A popularidade de Naomi Osaka no Japão talvez dependa em parte do que os comentaristas consideram seu comportamento autenticamente japonês. Ela é sempre muito elogiada por sua humildade, e a mídia enfatizou o seu pedido de desculpas por ter ganho contra Serena Williams.
Eu me irritei com interpretações semelhantes do meu comportamento nos Estados Unidos. Quando tenho uma atitude reservada ou menos afirmativa do que as pessoas acham que determinada situação poderia exigir, eles a atribuem ao meu “lado japonês”.
Aqui no Japão, sei que o meu “lado americano” pode constituir uma vantagem para mim. Particularmente por ser uma mulher em uma sociedade dominada pelos homens é útil ser olhada, em primeiro lugar, como estrangeira e, em segundo lugar, como mulher.
Suzanne Kamata, uma escritora americana que viveu na região rural de Shikoku por 30 anos e criou seus filhos gêmeos de 19 anos com seu marido japonês, disse que a identidade bicultural dos filhos poderá libertá-los de algumas das mais rígidas expectativas da sociedade japonesa.

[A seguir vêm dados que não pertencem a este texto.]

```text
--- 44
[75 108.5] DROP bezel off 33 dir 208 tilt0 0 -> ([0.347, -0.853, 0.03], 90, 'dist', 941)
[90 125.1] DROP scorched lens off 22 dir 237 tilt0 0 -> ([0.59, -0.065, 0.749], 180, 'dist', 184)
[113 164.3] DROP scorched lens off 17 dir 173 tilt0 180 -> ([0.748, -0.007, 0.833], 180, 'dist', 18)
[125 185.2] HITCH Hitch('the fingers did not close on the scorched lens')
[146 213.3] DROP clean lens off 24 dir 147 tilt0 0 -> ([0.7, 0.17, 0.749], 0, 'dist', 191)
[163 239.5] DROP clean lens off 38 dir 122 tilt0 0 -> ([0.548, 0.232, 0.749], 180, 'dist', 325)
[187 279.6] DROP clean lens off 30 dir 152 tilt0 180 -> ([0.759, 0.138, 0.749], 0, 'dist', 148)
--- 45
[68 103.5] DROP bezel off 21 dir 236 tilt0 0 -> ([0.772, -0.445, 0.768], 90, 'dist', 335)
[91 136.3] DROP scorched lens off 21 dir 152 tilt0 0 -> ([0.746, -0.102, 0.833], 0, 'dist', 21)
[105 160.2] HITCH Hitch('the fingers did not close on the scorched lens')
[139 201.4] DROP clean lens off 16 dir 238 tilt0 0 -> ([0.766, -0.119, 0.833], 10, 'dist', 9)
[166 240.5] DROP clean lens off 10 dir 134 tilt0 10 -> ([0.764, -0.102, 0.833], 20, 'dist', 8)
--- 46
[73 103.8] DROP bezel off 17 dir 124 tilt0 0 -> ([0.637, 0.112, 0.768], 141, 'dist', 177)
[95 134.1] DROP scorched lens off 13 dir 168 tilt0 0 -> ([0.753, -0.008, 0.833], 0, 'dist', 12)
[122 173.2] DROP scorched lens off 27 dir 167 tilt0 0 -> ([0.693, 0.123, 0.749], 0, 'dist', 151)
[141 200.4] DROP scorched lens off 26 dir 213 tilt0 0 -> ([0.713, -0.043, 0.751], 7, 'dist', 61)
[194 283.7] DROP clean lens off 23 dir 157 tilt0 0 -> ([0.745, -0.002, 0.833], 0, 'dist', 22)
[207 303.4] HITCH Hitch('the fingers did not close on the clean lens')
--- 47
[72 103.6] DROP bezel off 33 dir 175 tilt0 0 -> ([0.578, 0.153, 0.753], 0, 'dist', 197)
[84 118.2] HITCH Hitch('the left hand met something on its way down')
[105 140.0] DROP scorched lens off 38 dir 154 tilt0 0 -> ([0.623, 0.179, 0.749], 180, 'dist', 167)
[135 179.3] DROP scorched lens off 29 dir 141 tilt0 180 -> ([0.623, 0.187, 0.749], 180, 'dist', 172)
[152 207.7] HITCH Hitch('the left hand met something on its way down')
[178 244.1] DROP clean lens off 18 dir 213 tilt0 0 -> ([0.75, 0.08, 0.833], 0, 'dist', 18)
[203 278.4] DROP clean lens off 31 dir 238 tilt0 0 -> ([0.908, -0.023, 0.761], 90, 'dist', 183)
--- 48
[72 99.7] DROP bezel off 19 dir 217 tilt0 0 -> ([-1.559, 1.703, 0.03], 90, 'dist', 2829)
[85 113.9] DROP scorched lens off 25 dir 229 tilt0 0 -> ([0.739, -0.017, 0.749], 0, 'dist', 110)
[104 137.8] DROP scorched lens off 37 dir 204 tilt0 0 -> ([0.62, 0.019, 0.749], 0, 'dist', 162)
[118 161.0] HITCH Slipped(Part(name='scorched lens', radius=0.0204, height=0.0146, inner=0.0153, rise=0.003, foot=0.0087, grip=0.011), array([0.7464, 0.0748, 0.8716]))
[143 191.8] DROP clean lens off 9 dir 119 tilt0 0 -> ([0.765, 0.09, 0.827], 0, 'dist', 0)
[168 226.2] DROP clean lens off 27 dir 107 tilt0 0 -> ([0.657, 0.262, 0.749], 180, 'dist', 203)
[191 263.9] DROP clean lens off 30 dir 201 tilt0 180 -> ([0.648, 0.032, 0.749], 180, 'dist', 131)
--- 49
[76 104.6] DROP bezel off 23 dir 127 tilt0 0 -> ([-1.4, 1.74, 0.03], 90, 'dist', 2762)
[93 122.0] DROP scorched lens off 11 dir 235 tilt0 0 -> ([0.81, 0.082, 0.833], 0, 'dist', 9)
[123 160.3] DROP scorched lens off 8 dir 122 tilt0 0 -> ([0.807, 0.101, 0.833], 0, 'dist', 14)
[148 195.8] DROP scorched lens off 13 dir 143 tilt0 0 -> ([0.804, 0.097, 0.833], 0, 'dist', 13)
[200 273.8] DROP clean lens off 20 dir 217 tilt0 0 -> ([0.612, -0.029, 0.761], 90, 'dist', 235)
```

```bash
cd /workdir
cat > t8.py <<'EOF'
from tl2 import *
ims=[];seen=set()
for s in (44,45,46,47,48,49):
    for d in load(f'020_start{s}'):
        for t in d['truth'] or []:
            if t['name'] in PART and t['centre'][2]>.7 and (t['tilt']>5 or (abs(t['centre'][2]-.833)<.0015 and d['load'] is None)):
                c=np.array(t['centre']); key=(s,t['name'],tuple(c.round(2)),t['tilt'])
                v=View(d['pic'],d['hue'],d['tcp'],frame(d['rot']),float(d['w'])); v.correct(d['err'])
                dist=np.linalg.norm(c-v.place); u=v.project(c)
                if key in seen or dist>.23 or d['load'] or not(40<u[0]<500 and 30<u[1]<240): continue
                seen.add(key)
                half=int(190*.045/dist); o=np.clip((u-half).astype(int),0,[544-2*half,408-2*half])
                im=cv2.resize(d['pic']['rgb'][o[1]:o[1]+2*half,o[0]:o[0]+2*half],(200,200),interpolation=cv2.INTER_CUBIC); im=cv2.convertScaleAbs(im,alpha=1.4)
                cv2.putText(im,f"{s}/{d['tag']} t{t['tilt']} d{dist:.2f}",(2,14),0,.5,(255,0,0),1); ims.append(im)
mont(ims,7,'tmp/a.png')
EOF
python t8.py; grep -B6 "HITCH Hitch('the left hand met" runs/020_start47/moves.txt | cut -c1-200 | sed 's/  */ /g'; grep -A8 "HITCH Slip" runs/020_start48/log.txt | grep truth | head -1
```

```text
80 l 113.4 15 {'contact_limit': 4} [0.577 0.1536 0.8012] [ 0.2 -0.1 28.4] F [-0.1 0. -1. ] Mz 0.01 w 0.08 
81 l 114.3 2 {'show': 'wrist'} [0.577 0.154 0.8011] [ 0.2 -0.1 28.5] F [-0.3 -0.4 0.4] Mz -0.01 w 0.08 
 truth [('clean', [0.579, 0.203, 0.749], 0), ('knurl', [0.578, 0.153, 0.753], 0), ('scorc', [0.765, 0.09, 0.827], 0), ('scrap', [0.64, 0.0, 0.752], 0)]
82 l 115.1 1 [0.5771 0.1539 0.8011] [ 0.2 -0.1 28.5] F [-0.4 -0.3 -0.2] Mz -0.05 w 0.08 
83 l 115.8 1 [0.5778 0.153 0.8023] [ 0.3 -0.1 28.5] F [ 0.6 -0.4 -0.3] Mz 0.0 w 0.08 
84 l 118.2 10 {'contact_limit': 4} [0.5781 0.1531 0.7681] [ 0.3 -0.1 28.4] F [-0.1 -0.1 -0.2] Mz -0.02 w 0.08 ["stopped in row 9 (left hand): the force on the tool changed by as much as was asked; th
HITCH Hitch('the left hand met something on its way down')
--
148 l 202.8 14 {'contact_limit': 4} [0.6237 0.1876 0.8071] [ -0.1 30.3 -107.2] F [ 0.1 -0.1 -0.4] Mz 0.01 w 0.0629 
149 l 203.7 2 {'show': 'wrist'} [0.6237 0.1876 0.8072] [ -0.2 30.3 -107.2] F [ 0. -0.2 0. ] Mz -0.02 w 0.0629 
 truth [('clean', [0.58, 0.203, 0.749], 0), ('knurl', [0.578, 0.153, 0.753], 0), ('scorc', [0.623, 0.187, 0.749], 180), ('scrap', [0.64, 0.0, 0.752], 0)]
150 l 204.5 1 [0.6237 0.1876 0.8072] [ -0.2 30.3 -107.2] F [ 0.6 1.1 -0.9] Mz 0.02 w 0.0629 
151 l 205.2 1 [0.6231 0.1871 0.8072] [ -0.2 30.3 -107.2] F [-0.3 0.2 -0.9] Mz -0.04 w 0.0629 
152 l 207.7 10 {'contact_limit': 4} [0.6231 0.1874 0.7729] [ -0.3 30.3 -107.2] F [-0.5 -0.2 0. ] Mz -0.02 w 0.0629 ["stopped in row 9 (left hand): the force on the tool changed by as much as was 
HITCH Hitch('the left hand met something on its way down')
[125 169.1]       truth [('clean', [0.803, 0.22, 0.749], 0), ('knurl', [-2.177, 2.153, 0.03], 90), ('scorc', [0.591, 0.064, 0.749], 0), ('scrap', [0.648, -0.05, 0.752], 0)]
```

“A identidade japonesa parece extremamente exigente, com inúmeras regras, e também a ideia de que todos os japoneses têm a mesma maneira de pensar”, disse Kamata. “Por isso suponho que é bom ser ‘outro’ ”.
Os americanos frequentemente concordam com o mito de que nós já estamos vivendo em uma sociedade que aceita todos os tipos de alteridade. Mas quando os colegas me confundem com outra funcionária asiática na redação, eu me dou conta de que algumas pessoas ainda querem instintivamente me classificar como integrante de uma das duas categorias, mas não de ambas.
Quando, há dois anos, me mudei para cá com meu marido e nossos dois filhos em idade escolar, eu os matriculei em uma escola internacional, onde muitos dos seus colegas de classe eram biraciais. Como cresci em uma cidade em que poucas pessoas se pareciam comigo, sou grata por eles poderem passar a sua adolescência cercados de amigos que têm em comum sua herança mista.
Pouco depois de chegarmos a Tóquio, saí para jantar com uma americana branca amiga dos meus pais que é mãe de duas filhas, com o seu marido japonês. Quando perguntei o que elas achavam do fato de terem crescido aqui como “hafu”, ela sugeriu que eu deveria corrigir minha linguagem. Ela diz às filhas que nunca devem se considerar menos, mas sempre mais. Ela disse que não as chama “hafu”, metade, mas “o dobro”. E isto para mim foi ótimo.